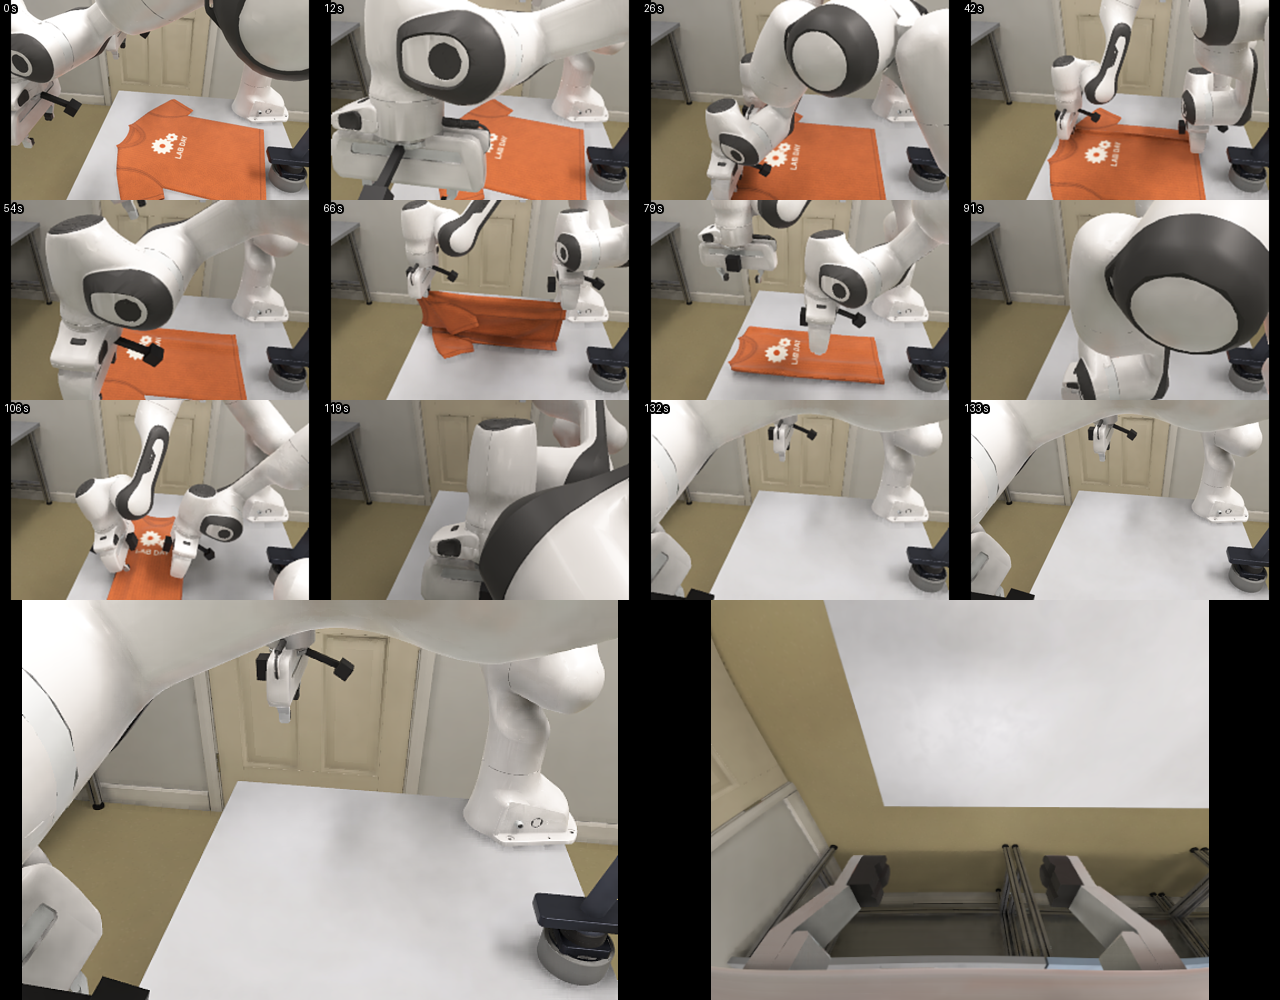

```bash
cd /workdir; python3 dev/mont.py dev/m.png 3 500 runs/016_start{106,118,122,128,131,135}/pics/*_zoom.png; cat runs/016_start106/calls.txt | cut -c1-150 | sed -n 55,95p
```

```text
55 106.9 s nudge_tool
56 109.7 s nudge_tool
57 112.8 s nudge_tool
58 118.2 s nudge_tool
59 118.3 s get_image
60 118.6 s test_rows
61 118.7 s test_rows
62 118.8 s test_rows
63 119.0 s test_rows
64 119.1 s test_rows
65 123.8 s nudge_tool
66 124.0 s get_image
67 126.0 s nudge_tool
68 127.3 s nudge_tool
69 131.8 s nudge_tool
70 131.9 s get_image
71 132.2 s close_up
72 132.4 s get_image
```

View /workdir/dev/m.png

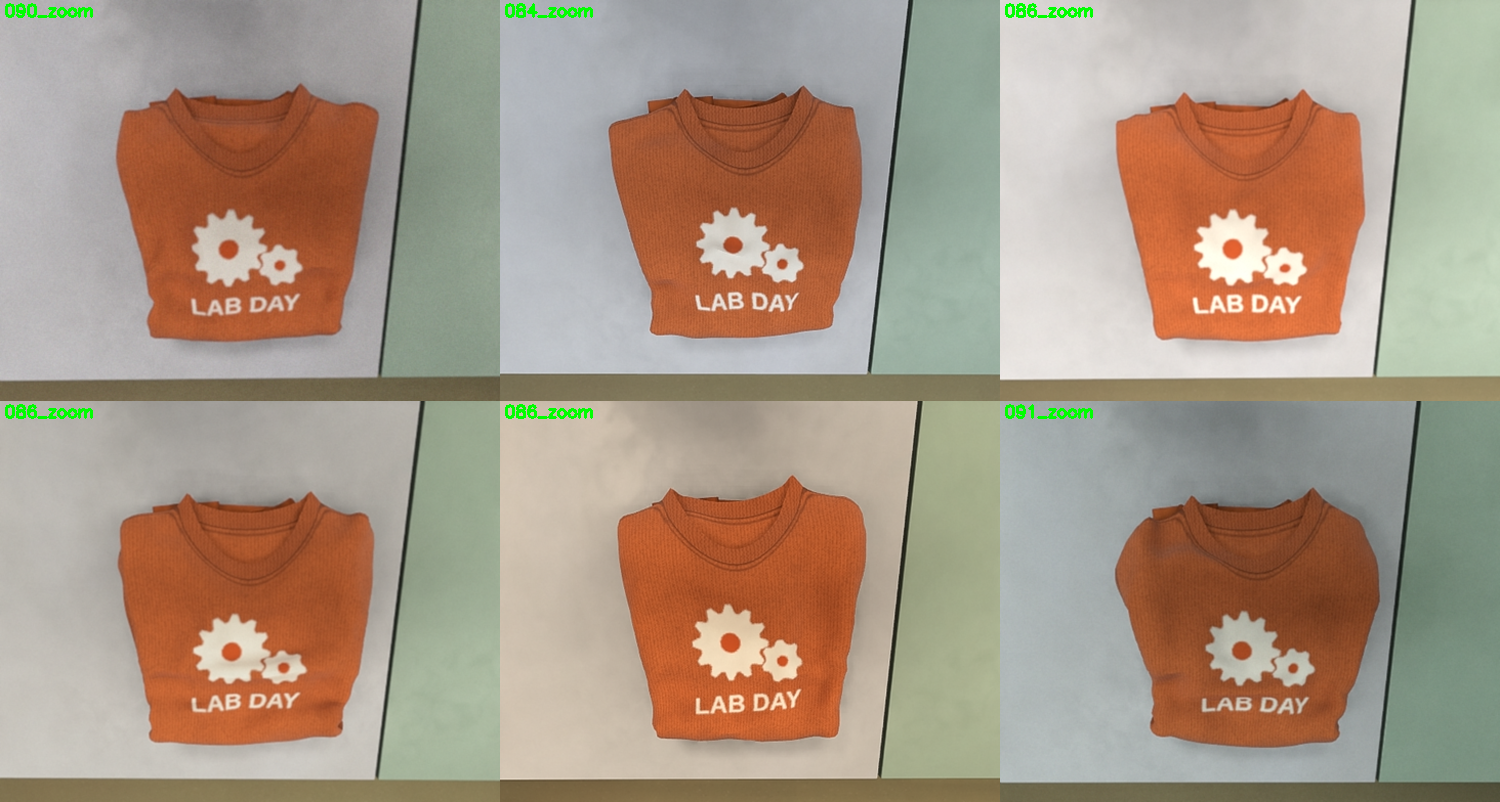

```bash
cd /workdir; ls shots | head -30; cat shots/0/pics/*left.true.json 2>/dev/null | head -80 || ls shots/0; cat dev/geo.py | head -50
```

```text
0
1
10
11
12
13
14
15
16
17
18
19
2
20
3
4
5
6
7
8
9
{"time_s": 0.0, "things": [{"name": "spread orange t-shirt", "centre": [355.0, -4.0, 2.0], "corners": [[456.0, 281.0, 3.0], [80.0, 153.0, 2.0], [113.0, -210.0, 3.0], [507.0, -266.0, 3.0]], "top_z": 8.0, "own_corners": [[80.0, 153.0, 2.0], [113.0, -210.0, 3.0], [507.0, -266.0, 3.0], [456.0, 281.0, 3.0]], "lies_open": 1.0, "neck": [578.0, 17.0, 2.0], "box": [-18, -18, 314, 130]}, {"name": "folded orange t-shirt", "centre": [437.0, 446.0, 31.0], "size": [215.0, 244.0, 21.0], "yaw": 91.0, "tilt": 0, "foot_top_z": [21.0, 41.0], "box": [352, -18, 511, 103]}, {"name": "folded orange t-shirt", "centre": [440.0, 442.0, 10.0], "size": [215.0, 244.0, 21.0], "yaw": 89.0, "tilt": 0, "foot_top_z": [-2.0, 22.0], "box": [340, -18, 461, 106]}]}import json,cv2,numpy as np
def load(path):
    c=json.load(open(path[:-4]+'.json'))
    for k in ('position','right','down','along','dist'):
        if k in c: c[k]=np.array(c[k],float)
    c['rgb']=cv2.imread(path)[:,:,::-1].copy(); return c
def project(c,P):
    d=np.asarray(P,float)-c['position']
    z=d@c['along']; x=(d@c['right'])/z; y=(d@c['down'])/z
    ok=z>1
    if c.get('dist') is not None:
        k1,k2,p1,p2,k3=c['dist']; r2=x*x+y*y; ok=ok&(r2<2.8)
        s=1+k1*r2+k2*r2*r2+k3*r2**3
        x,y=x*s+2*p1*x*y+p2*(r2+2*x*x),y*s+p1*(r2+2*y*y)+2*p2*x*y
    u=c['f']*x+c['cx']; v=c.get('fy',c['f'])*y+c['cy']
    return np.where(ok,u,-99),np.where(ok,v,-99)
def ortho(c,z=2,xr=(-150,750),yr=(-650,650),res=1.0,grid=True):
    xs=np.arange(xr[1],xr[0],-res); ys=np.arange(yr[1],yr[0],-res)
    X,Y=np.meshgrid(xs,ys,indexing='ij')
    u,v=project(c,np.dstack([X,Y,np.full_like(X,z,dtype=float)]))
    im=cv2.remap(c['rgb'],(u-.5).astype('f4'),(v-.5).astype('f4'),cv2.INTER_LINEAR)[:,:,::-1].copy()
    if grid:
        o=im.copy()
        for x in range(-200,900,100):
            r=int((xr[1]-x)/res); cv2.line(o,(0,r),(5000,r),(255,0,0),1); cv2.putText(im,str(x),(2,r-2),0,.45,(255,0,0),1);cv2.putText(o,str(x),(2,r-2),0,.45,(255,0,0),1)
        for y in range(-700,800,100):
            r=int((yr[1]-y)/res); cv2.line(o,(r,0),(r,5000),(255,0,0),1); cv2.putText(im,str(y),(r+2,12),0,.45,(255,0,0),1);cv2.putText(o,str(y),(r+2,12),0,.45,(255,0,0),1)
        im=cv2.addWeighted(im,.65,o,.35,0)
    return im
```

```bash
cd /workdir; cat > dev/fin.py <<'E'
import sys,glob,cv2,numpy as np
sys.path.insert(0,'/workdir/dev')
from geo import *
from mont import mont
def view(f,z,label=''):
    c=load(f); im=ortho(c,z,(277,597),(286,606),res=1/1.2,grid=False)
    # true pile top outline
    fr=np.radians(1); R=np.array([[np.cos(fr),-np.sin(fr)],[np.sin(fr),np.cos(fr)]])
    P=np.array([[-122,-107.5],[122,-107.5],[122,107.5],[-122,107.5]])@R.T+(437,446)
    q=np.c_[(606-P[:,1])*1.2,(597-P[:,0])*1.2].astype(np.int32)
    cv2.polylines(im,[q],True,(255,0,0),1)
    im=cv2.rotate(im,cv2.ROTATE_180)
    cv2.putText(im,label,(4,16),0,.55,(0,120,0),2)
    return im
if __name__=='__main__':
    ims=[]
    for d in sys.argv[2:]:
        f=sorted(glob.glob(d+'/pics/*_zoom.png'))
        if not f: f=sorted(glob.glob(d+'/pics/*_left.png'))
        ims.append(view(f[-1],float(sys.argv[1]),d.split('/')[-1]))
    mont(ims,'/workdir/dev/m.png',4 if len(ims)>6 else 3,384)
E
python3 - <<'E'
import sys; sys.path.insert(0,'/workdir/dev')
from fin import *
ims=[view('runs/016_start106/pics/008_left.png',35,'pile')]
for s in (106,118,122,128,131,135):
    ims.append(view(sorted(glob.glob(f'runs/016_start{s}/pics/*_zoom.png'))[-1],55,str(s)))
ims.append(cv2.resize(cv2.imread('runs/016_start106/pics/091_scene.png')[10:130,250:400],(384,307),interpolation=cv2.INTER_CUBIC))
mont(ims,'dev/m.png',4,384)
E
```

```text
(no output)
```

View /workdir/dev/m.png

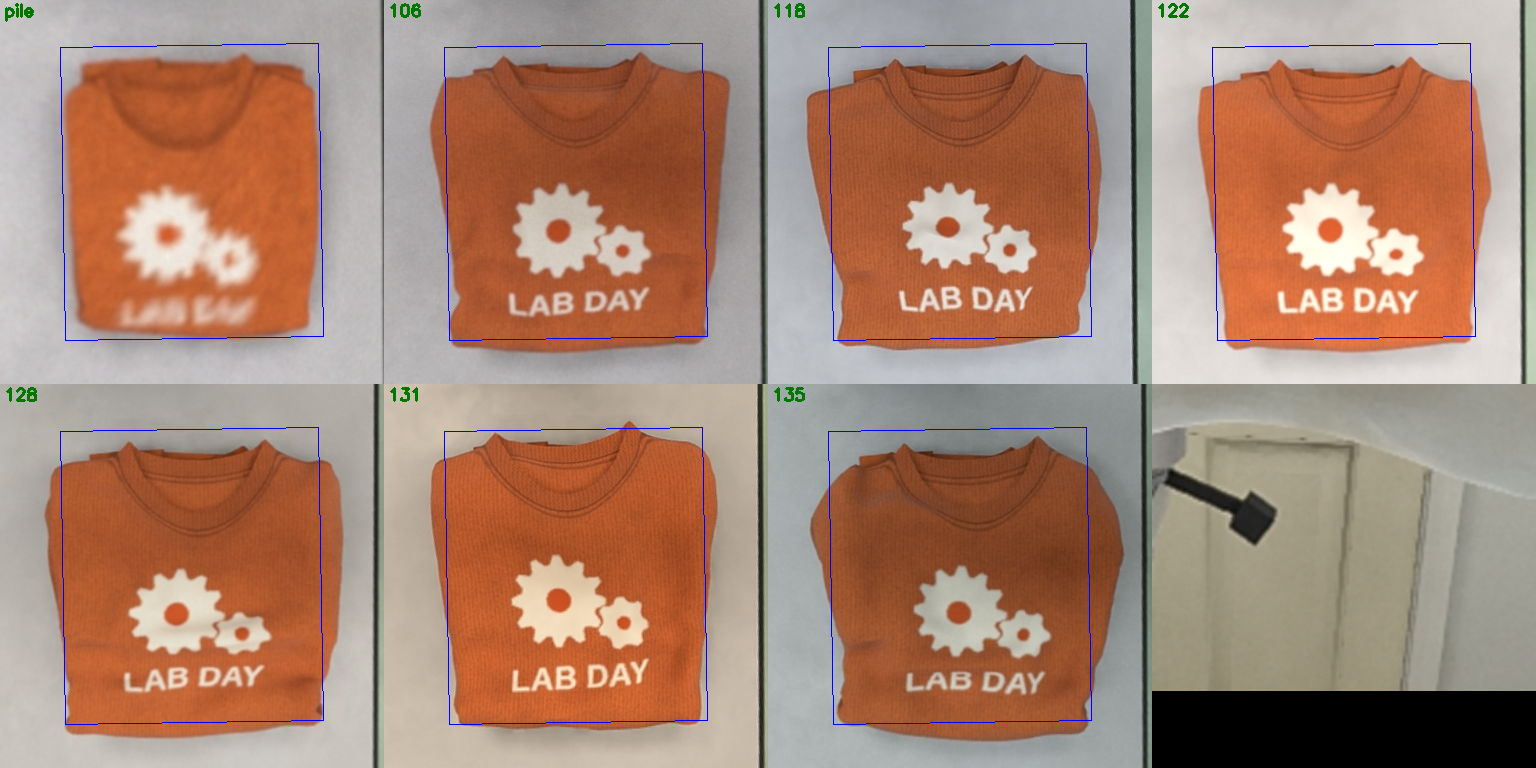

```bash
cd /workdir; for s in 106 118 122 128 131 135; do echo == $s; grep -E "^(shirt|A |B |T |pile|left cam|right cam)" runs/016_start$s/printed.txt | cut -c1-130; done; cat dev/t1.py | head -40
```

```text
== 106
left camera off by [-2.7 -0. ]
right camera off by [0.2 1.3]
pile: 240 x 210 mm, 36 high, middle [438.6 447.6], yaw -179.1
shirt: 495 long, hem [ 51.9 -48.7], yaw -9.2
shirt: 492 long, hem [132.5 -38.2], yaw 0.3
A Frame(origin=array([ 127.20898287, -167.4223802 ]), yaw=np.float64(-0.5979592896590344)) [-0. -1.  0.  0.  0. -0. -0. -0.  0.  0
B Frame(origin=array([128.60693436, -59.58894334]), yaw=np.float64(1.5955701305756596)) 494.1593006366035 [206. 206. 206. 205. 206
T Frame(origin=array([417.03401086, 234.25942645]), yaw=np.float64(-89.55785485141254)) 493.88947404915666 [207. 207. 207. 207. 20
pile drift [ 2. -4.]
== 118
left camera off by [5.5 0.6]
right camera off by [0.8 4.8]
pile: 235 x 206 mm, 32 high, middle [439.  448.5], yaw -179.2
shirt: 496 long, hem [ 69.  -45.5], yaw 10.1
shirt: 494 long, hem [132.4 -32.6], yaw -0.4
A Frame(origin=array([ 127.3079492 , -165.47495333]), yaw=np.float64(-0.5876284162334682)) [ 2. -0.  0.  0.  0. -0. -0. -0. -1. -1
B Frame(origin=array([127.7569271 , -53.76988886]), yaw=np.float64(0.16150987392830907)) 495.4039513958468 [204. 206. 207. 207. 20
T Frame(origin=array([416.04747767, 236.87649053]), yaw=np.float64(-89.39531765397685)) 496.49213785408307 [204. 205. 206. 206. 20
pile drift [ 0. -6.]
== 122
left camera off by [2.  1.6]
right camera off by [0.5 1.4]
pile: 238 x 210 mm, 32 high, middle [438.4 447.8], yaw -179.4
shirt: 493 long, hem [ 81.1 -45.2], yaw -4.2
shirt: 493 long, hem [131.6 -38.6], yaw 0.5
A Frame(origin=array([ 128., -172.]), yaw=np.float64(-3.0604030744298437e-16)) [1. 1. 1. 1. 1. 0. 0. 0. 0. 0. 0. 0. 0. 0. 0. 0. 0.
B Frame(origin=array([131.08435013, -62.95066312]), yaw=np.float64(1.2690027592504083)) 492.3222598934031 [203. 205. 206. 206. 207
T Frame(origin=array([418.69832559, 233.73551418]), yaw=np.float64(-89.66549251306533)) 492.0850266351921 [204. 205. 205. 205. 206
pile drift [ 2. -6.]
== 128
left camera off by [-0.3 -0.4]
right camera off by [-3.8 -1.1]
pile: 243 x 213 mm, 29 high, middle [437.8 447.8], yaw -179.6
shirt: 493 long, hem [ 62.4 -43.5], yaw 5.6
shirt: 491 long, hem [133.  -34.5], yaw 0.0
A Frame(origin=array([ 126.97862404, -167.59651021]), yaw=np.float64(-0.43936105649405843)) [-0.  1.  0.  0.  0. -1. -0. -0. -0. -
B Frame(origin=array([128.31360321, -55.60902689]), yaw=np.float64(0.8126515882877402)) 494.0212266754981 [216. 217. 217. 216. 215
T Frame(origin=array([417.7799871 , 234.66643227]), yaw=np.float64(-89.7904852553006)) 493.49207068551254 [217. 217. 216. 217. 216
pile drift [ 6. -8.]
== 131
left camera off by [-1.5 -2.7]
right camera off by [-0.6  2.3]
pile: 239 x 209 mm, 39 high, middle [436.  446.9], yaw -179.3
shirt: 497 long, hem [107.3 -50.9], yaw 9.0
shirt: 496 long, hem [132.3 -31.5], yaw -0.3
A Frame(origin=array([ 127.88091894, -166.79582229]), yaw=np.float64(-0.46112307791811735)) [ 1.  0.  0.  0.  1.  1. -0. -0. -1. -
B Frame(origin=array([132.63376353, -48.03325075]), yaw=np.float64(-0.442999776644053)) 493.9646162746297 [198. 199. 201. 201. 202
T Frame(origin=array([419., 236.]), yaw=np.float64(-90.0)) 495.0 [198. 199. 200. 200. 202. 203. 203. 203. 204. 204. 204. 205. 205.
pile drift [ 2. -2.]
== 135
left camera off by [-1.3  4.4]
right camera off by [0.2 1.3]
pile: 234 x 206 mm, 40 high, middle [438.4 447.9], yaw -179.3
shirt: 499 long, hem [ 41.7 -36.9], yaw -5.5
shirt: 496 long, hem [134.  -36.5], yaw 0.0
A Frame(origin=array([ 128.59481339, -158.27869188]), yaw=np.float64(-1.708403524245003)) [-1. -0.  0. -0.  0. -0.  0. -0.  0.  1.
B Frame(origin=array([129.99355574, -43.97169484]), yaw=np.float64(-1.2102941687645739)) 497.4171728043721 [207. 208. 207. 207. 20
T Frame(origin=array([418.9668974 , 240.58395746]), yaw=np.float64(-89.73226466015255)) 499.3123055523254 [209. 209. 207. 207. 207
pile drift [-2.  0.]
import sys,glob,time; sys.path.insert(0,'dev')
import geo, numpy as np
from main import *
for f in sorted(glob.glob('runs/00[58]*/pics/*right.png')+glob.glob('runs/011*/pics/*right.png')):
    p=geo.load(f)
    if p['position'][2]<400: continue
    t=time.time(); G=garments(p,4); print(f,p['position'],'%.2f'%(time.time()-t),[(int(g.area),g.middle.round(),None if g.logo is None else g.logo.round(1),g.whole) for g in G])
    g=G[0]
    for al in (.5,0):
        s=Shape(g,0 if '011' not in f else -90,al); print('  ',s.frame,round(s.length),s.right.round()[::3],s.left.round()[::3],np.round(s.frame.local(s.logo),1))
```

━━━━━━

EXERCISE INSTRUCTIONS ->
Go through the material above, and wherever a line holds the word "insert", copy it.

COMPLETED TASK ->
sys.path.insert(0,'/workdir/dev')
import sys; sys.path.insert(0,'/workdir/dev')
import sys,glob,time; sys.path.insert(0,'dev')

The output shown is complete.